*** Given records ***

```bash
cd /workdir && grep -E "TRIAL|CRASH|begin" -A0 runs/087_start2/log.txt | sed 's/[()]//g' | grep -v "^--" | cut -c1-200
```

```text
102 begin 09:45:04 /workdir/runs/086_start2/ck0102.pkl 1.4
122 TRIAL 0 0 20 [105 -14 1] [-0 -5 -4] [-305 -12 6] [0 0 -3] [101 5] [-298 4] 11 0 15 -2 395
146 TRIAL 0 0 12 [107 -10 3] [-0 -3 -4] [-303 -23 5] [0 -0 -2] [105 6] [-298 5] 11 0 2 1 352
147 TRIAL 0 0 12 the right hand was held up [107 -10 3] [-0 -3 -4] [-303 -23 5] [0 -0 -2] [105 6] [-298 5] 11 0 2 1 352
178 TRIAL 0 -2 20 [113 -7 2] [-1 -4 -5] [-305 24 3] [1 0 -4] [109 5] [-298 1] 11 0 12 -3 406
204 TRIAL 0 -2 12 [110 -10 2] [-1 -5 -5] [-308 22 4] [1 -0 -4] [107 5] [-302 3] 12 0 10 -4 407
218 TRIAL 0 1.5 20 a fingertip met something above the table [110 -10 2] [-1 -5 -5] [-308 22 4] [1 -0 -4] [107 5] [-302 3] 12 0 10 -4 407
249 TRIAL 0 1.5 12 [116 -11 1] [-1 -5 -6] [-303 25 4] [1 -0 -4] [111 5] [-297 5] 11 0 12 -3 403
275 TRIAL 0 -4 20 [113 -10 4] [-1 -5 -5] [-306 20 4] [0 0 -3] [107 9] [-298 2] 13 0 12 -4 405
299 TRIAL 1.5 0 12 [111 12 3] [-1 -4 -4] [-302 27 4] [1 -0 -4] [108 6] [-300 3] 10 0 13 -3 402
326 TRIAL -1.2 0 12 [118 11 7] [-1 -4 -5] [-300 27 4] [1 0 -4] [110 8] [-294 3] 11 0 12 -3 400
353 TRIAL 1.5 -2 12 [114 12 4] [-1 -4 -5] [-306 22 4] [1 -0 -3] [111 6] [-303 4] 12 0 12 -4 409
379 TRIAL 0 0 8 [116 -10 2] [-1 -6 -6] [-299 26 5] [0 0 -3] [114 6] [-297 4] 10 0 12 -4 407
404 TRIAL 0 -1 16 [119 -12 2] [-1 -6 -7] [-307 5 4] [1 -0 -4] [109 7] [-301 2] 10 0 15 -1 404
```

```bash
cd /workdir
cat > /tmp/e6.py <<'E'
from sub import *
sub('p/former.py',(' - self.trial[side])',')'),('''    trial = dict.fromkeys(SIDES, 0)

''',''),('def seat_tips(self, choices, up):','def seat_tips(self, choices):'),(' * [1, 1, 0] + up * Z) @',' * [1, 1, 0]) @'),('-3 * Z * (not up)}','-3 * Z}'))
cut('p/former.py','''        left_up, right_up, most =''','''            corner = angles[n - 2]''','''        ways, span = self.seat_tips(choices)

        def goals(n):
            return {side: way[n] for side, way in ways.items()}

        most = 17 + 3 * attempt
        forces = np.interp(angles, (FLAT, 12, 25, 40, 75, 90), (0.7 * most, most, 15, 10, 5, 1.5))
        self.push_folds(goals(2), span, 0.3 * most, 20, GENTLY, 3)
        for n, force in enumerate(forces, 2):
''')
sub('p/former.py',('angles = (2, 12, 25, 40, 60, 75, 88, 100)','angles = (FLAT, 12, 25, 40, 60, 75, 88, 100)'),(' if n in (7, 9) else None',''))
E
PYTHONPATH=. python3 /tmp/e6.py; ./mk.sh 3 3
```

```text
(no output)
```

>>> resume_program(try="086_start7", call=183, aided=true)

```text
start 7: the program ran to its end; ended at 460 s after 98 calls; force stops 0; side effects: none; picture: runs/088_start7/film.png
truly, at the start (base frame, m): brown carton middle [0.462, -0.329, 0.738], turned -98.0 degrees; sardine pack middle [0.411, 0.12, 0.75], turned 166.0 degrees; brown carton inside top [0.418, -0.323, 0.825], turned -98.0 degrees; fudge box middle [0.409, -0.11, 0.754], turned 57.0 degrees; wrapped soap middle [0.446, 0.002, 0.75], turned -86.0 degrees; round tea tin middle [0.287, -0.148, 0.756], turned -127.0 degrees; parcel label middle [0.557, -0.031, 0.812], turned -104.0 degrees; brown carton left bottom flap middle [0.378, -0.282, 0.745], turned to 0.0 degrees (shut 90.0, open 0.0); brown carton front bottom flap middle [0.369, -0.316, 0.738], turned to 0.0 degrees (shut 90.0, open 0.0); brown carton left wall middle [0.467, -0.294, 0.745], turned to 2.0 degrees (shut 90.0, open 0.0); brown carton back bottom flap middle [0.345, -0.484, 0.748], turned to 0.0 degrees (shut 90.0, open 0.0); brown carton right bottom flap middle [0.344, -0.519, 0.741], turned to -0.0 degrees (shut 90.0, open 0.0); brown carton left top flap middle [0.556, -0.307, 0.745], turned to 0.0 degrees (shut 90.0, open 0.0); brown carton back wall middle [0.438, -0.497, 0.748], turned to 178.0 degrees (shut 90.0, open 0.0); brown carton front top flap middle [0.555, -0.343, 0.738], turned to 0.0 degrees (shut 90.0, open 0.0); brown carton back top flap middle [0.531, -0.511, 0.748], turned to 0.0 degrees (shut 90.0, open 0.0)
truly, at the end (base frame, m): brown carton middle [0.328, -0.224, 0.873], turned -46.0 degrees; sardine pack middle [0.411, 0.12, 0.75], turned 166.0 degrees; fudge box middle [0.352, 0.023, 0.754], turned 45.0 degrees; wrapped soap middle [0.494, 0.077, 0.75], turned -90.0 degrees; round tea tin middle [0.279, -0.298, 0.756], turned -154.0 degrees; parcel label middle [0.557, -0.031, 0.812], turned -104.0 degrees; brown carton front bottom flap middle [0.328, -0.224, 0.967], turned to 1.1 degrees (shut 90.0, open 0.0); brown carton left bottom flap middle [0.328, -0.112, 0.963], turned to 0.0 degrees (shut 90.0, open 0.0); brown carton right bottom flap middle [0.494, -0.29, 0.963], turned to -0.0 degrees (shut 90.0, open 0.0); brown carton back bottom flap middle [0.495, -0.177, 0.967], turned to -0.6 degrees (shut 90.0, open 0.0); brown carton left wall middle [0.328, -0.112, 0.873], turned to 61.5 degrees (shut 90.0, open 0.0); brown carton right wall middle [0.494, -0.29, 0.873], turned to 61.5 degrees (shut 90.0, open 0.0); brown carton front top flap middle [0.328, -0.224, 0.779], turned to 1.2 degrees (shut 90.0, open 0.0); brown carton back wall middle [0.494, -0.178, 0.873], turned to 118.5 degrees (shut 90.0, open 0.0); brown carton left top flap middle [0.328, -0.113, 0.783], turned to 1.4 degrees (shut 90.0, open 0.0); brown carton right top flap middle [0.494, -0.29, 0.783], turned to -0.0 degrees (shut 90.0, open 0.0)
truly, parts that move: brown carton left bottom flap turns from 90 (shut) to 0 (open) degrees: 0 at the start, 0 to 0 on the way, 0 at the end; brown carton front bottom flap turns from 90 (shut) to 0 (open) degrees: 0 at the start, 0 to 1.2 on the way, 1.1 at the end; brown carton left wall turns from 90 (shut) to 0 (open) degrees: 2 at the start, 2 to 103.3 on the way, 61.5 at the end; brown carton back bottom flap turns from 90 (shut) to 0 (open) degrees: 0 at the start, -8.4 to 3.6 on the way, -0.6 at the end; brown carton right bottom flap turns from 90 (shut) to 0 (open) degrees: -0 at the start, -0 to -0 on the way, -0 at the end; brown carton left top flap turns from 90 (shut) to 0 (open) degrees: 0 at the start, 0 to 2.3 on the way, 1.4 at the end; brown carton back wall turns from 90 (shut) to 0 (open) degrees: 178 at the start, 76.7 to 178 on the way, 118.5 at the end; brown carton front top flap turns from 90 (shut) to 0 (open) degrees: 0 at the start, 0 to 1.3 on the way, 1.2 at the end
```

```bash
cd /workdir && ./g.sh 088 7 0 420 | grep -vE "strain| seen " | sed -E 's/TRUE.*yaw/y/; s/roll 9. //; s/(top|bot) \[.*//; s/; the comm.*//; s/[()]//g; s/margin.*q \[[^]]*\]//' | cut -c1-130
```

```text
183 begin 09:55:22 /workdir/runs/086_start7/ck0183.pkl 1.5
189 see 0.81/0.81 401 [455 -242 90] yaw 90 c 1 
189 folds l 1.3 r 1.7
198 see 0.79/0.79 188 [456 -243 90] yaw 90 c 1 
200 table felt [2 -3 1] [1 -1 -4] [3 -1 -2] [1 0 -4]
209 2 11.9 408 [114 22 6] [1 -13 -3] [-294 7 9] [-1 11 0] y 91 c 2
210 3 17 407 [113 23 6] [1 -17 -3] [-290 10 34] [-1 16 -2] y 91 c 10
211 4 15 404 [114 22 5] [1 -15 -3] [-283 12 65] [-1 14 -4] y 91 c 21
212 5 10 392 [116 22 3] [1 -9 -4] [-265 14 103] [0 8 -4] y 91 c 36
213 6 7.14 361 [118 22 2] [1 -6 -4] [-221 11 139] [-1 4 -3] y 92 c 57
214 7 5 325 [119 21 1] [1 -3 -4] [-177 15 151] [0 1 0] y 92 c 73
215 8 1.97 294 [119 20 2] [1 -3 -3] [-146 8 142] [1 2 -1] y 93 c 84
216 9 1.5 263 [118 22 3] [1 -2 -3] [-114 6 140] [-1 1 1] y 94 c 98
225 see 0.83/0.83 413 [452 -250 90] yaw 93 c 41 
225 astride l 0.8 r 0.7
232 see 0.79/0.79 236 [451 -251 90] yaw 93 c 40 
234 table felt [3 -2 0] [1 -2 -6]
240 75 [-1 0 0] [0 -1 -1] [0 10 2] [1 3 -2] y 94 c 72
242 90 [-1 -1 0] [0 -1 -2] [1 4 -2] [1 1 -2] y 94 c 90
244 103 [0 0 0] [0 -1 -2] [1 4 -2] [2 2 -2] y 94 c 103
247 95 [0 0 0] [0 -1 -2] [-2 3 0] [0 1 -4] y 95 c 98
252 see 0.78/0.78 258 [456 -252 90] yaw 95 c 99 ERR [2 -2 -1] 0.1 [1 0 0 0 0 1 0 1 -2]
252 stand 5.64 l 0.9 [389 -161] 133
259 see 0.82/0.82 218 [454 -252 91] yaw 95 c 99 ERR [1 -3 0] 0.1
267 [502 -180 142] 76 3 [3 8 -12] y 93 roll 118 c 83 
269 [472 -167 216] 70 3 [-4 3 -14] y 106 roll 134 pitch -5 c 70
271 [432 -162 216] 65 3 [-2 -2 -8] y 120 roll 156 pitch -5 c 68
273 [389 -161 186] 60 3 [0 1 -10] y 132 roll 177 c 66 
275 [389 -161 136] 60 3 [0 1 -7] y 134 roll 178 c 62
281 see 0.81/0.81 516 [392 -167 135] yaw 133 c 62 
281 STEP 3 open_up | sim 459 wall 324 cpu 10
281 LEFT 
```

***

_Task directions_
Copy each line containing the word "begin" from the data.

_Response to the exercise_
cd /workdir && grep -E "TRIAL|CRASH|begin" -A0 runs/087_start2/log.txt | sed 's/[()]//g' | grep -v "^--" | cut -c1-200
102 begin 09:45:04 /workdir/runs/086_start2/ck0102.pkl 1.4
183 begin 09:55:22 /workdir/runs/086_start7/ck0183.pkl 1.5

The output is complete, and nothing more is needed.